I am reading Michael Meyer’s The Last Days of Old Beijing which is an excellent journal about the death and life of a traditional Beijing hutong, which is a narrow lane of courtyard houses. I was reading about how the planners and developers considered these areas slums even though they functioned extremely well and served more as incubators of improvement and socialization than harbingers of decay. Yet a crime and statistics that “proved” the area was overcrowded were enough to mark it for demolition.
As Meyer described it, I thought immediately of Jane Jacobs Death and Life of Great American Cities and the story of Boston’s North End, which was statistically a slum but visibly NOT. I only had to turn the page and Meyer told of Herbert Gans’ 1959 article on Boston’s North End and Jacobs’ coverage of the same subject and her wonderful term for what was happening in these traditional “stable, low-rent areas:” Unslumming.

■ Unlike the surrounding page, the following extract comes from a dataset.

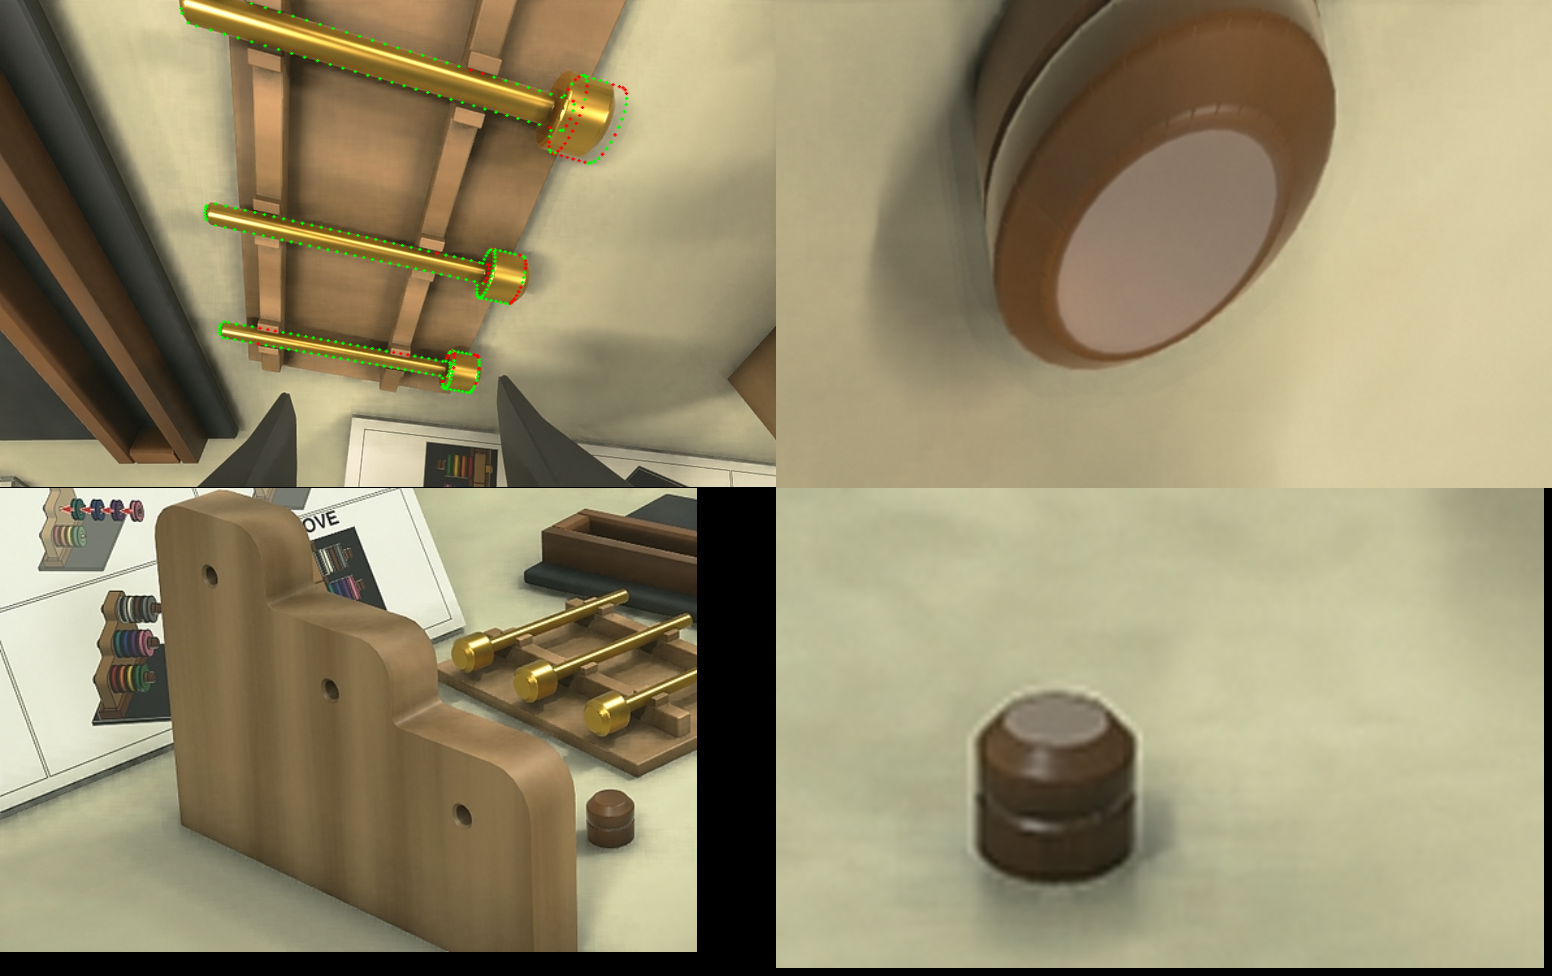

Wow. There it is. For the last quarter century we have had only the term “gentrification” but the problem with that term is that it describes something that can happen with old buildings – like much of the near north side of Chicago or Wicker Park – OR with new buildings, like those unprotected areas near Old Town and Wicker Park where the values rise so fast and high that the developers are putting up $2 million Lollapallazzos on spec. Like this one on Burling. Which is probably $5 million.
But “unslumming” DOESN’T happen with new buildings. It only happens with old buildings. I had forgotten Jacobs’ term, but it exactly describes what happened in North Kenwood and Oakland in the early 1990s, which I chronicled in Future Anterior four years ago ( http://www.arch.columbia.edu/futureanterior/past_issues/vol_2_2_2005.htm).
In Meyers’ Dazhalan hutong in Beijing, as in the 1950s North End and 1990s North Kenwood, people with middle-class aspirations were unslumming their neighborhoods by rebuilding them bit by bit and little by little and with the existing buildings. But – as Meyers’ quotes Jacobs – such neighborhoods are doomed because no one is making a fortune on them. No fortunes, no big plans, no developers, just tons and tons of incremental improvements in safety, in socialization, in economic strength, in morality and education. A brilliant story of reclaimed humanity and human progress, but one with no place in our limited, clumsy economy.
It’s funny. In politics this Spring, the LOSERS are whining about socialism but when it comes to real estate development, it works the same under socialism and capitalism. I noticed it when I first went to China in 2003: In communist China huge skyscrapers were built not because they were needed but because their were pension funds that needed to invest in real estate, whereas in capitalist USA huge skyscrapers were built not because they were needed but because their were pension funds that needed to invest in real estate.
Neither country makes room for the aspiring middle class that wants to do what Jacobs counseled: Save the people and fix the buildings. But in socialist China, that approach doesn’t show enough progress fast enough for government officials and it doesn’t show enough profit for wealthy developers. In capitalist USA, that approach doesn’t show enough progress fast enough for government officials and it doesn’t show enough profit for wealthy developers. So you see the difference, right? Right?
Preservation as we know it today derives from a postwar effort to rebuild with what was already there. It was opposed to centralized planning in the form of urban renewal and it was opposed to catastrophic development in the form of big projects. Preservation actually points the way toward a third economics, a democratic economics that frees us from the clumsy hands of the cadres and the equally clumsy hands of the hedge fund managers, from the destructive tendencies of two outdated approaches to city building.
Tags: gentrification, Old Beijing, real estate development; urban renewal; socialism and capitalism
April 14, 2009 at 2:40 pm |
Very nice post, Doc. What nice thing to discover this morning – your blog. Thanks to your post on Facebook, I will now become a regular reader.
And you might enjoy taking a look at our blog as well, http://www.heckeranddecker.wordpress.com, where I have written about Beijing and the hutong more than once. I have been at it awhile, though not as long as you, so you will have to drill down a ways – last June there was a flurry when I took a run at Holl’s foolish Linked Hybrid.
Amy and I are green with envy about your upcoming trip. Sounds just great. Jerry sent us a copy of the latest report – what wonderful work!
Hope all is well – best to you and all in Chicago.
Howard
April 15, 2009 at 3:23 am |
Hey thanks! You know Jerry – thanks to him I am in China at least once a year. Hope to catch up with you in DC or elsewhere soon.